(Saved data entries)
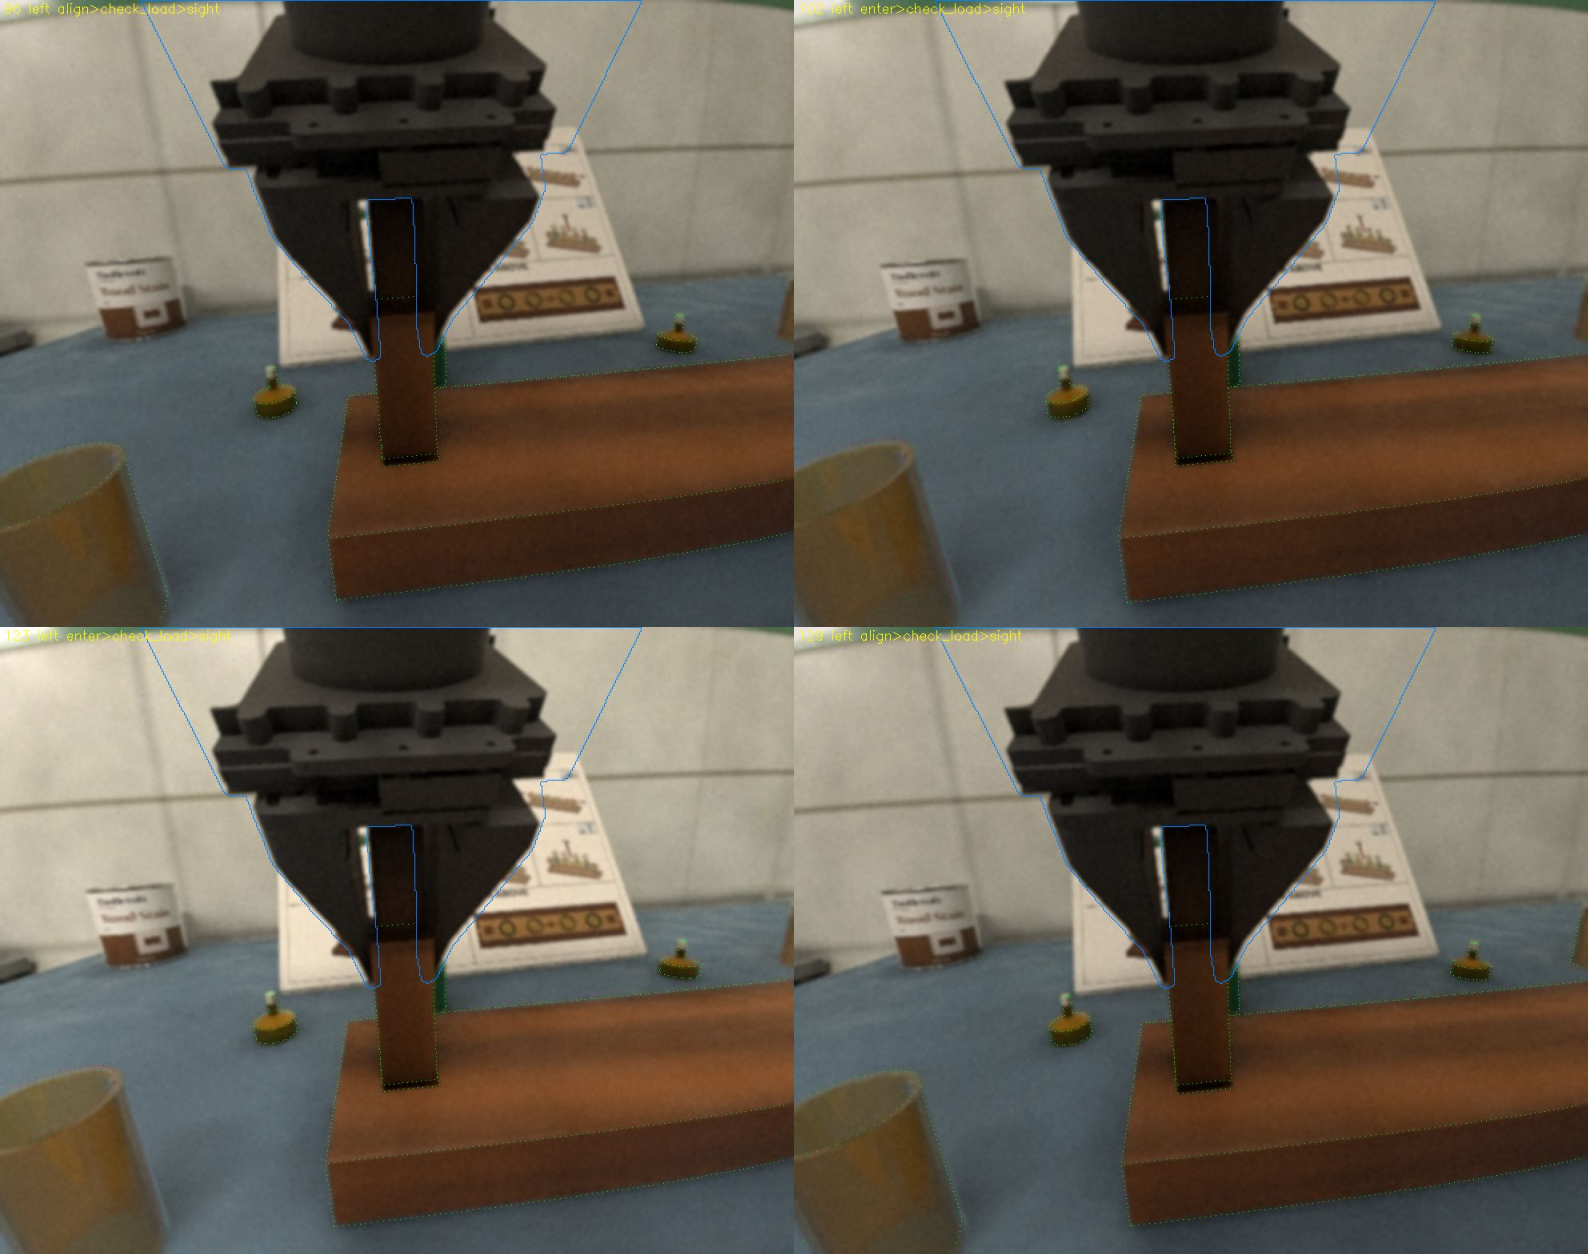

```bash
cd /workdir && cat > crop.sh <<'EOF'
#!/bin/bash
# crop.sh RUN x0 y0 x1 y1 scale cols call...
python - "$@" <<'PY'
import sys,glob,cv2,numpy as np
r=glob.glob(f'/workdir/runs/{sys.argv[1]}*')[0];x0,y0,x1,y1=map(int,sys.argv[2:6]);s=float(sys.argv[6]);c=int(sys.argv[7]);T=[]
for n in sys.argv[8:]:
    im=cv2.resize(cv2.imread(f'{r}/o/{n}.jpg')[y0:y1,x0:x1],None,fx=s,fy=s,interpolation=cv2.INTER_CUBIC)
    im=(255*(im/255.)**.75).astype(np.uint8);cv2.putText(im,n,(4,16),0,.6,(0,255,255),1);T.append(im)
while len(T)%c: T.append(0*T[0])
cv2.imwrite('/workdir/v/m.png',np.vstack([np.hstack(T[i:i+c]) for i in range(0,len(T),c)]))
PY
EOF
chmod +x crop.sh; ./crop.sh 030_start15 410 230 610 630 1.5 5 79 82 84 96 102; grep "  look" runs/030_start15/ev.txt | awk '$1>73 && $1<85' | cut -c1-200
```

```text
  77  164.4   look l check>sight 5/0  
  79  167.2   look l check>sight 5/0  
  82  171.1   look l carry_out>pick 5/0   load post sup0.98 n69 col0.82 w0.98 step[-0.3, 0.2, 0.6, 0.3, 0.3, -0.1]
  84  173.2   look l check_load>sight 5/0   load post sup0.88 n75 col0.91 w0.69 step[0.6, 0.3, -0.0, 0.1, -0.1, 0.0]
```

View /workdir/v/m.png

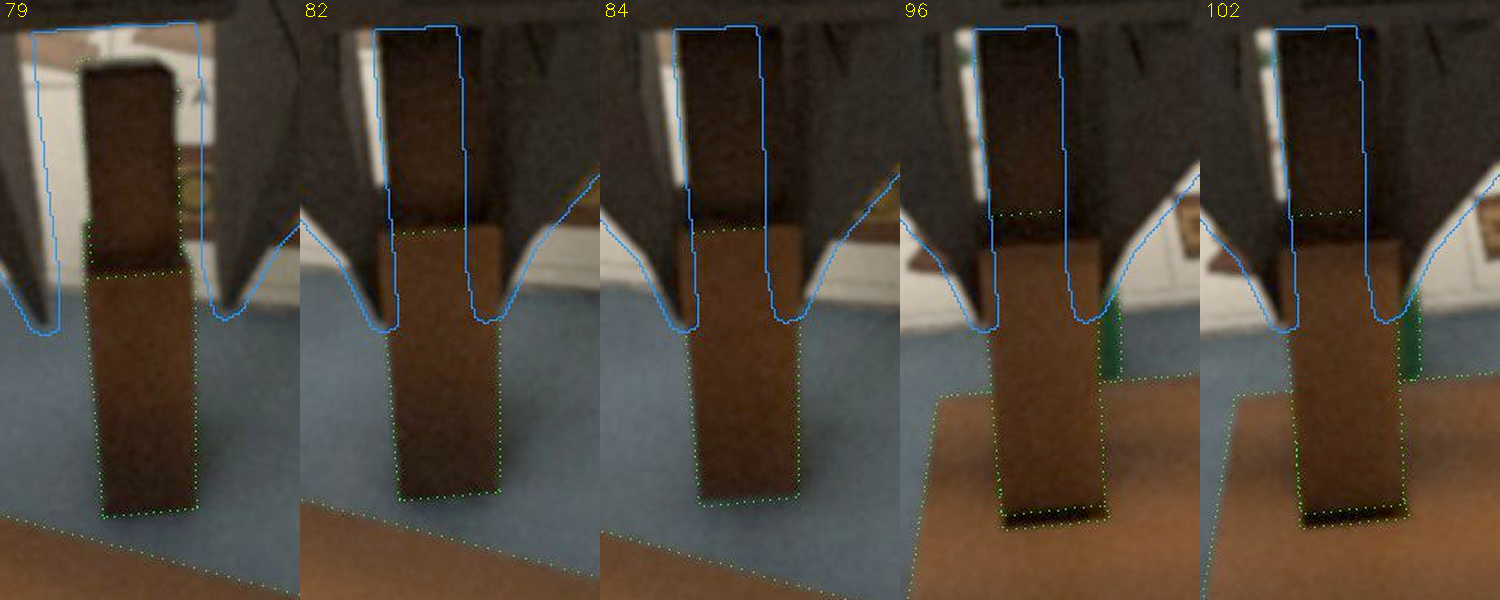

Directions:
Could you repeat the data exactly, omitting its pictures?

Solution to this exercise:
```bash
cd /workdir && cat > crop.sh <<'EOF'
#!/bin/bash
# crop.sh RUN x0 y0 x1 y1 scale cols call...
python - "$@" <<'PY'
import sys,glob,cv2,numpy as np
r=glob.glob(f'/workdir/runs/{sys.argv[1]}*')[0];x0,y0,x1,y1=map(int,sys.argv[2:6]);s=float(sys.argv[6]);c=int(sys.argv[7]);T=[]
for n in sys.argv[8:]:
    im=cv2.resize(cv2.imread(f'{r}/o/{n}.jpg')[y0:y1,x0:x1],None,fx=s,fy=s,interpolation=cv2.INTER_CUBIC)
    im=(255*(im/255.)**.75).astype(np.uint8);cv2.putText(im,n,(4,16),0,.6,(0,255,255),1);T.append(im)
while len(T)%c: T.append(0*T[0])
cv2.imwrite('/workdir/v/m.png',np.vstack([np.hstack(T[i:i+c]) for i in range(0,len(T),c)]))
PY
EOF
chmod +x crop.sh; ./crop.sh 030_start15 410 230 610 630 1.5 5 79 82 84 96 102; grep "  look" runs/030_start15/ev.txt | awk '$1>73 && $1<85' | cut -c1-200
```

```text
  77  164.4   look l check>sight 5/0  
  79  167.2   look l check>sight 5/0  
  82  171.1   look l carry_out>pick 5/0   load post sup0.98 n69 col0.82 w0.98 step[-0.3, 0.2, 0.6, 0.3, 0.3, -0.1]
  84  173.2   look l check_load>sight 5/0   load post sup0.88 n75 col0.91 w0.69 step[0.6, 0.3, -0.0, 0.1, -0.1, 0.0]
```

View /workdir/v/m.png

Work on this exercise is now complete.